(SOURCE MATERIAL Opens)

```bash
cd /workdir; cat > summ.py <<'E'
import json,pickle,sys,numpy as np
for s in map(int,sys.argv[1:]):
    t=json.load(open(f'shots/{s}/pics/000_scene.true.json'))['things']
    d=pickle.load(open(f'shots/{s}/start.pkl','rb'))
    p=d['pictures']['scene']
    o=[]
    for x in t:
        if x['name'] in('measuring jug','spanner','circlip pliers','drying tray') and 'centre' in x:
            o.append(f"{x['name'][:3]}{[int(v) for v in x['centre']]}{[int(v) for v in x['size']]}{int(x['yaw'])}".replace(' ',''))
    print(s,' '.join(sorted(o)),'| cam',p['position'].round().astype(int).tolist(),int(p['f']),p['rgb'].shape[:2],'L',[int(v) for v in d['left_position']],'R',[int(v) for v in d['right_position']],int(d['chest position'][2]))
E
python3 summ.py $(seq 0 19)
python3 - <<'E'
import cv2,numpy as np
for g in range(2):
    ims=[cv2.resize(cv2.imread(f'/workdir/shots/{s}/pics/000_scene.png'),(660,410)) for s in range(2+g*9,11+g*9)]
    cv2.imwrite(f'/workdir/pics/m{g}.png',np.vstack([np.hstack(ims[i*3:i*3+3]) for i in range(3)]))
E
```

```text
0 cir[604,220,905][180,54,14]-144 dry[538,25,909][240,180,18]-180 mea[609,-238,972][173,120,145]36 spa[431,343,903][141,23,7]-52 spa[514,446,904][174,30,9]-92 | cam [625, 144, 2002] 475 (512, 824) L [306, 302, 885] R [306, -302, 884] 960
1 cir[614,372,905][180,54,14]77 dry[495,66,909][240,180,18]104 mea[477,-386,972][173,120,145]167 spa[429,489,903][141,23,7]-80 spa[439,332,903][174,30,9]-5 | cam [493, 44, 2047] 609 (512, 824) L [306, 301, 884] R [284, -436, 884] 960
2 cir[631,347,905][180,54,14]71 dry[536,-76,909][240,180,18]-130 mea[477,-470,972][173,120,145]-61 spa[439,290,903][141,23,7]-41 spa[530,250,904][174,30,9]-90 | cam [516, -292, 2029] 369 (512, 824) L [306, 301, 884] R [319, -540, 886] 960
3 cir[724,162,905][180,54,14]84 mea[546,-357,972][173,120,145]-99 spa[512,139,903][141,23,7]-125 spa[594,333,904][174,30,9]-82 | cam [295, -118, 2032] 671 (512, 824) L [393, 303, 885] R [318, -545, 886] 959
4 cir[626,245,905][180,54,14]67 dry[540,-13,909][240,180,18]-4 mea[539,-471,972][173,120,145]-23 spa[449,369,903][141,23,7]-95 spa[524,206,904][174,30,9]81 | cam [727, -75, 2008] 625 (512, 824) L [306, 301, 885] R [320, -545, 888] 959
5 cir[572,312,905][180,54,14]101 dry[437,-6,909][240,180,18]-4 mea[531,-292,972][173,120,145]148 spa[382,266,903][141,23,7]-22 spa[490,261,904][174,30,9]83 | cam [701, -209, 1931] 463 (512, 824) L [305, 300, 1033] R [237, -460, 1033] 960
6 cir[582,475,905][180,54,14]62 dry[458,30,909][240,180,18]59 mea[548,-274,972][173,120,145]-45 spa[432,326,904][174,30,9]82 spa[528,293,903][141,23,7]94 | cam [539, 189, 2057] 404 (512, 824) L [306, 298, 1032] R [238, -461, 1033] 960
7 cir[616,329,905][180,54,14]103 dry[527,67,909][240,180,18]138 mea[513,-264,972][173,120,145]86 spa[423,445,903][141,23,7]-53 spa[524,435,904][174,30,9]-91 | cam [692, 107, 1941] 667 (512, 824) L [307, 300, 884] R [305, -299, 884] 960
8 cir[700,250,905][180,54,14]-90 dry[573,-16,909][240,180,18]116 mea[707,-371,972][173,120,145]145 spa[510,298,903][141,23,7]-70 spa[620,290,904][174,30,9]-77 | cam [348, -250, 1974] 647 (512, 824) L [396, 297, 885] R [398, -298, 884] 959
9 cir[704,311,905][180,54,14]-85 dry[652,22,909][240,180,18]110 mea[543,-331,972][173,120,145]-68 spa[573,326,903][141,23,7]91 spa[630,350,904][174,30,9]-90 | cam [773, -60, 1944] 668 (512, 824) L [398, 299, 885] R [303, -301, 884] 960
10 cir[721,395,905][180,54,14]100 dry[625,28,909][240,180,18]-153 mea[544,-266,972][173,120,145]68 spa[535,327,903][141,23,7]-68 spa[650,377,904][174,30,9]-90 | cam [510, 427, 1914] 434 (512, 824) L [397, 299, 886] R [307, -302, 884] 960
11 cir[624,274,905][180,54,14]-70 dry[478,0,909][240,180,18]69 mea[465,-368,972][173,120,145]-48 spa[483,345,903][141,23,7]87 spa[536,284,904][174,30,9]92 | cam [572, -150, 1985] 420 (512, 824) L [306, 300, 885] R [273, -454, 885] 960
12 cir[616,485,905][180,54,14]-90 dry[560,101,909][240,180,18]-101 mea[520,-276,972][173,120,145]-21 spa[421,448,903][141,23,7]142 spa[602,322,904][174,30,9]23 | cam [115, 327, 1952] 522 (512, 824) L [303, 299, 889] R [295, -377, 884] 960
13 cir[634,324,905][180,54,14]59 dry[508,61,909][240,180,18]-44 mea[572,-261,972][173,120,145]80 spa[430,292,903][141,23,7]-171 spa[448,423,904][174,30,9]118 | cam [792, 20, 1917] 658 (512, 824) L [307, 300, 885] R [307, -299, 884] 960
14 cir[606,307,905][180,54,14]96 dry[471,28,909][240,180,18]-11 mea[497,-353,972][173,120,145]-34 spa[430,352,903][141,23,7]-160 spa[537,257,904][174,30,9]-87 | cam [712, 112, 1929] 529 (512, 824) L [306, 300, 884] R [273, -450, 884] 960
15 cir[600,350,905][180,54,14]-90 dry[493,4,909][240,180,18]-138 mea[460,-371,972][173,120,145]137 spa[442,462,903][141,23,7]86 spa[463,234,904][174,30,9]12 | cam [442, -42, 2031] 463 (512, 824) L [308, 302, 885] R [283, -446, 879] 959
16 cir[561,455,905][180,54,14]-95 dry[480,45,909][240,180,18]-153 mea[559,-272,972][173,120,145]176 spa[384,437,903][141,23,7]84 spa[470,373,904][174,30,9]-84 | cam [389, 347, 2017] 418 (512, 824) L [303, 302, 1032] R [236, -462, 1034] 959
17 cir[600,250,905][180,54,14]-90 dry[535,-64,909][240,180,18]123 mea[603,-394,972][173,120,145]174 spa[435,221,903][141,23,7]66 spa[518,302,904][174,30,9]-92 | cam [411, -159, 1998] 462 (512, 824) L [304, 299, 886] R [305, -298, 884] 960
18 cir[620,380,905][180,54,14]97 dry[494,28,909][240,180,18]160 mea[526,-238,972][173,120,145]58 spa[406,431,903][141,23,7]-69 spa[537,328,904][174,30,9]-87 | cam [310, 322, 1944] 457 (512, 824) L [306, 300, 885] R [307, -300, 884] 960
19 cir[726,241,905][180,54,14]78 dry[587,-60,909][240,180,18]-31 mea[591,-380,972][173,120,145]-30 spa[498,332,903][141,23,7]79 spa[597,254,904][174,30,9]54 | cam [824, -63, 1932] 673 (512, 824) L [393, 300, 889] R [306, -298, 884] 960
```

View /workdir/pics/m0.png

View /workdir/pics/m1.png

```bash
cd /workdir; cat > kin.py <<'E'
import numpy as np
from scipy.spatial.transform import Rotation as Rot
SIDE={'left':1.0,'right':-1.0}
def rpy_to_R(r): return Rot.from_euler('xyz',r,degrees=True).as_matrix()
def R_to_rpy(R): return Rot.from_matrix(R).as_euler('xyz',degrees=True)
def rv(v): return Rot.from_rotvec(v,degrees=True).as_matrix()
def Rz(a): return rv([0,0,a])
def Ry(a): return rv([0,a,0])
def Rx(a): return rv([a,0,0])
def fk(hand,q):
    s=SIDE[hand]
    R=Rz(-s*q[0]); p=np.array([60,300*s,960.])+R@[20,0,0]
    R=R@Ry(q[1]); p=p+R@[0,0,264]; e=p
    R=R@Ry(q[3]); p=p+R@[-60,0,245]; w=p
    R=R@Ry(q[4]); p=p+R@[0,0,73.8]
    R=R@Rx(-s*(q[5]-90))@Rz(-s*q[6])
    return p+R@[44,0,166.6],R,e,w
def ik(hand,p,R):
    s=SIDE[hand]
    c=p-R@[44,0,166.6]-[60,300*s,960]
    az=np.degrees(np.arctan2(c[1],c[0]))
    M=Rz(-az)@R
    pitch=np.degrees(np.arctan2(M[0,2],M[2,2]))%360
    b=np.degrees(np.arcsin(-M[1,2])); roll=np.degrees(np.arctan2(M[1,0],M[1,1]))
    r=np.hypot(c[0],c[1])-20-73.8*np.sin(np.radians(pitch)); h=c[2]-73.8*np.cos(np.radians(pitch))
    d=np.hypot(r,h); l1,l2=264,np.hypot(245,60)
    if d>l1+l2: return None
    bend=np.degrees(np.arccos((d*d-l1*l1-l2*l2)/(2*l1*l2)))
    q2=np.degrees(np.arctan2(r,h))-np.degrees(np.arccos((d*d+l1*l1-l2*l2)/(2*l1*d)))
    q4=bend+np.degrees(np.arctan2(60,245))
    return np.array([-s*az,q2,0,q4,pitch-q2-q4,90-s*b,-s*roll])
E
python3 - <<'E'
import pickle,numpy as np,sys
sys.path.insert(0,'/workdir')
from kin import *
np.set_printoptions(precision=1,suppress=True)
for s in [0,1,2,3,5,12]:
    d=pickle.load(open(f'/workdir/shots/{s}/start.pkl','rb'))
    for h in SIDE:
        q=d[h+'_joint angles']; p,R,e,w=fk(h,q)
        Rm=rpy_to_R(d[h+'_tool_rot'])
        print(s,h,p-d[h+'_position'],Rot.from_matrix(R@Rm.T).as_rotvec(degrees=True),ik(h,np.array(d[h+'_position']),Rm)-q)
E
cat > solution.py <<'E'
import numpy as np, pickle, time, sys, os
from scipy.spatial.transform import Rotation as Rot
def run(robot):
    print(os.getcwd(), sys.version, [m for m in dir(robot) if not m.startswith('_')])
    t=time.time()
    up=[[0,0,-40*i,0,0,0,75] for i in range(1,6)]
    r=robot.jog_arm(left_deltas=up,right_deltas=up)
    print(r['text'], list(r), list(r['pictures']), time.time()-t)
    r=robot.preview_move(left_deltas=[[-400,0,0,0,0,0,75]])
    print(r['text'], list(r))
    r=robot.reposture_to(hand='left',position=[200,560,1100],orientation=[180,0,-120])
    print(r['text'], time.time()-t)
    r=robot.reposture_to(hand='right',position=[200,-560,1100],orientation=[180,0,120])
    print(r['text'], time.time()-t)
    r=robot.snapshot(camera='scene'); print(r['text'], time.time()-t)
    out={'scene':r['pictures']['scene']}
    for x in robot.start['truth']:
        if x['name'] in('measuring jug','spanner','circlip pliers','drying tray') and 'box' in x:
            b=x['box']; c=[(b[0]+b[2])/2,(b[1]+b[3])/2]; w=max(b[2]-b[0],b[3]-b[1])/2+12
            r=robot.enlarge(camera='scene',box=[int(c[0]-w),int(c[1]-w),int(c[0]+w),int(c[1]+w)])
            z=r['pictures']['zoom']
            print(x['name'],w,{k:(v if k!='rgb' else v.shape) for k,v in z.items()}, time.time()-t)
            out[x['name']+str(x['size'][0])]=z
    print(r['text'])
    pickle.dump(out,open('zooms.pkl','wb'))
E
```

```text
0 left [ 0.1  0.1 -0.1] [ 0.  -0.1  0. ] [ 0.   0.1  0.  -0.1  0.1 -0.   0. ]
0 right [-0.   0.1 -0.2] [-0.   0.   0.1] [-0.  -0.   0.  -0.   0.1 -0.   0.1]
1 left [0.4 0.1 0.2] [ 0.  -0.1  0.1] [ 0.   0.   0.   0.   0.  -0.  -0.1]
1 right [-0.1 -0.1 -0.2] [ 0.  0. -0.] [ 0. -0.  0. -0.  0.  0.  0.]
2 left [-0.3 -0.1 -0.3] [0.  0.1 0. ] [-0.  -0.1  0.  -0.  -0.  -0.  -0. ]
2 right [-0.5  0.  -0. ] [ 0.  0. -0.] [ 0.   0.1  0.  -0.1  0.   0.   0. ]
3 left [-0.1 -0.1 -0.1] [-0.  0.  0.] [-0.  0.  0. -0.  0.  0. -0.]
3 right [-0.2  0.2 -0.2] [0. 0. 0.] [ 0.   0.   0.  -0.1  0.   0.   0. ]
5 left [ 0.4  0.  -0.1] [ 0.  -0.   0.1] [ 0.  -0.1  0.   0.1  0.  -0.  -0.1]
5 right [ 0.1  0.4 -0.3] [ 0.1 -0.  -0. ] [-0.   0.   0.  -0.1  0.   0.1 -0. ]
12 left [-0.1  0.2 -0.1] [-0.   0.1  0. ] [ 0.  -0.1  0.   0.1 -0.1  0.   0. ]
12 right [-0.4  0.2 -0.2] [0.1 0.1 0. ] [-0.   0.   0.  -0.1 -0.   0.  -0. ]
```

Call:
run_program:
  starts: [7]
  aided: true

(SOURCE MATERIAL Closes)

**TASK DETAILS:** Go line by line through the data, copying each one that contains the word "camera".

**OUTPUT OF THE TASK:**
    r=robot.snapshot(camera='scene'); print(r['text'], time.time()-t)
            r=robot.enlarge(camera='scene',box=[int(c[0]-w),int(c[1]-w),int(c[0]+w),int(c[1]+w)])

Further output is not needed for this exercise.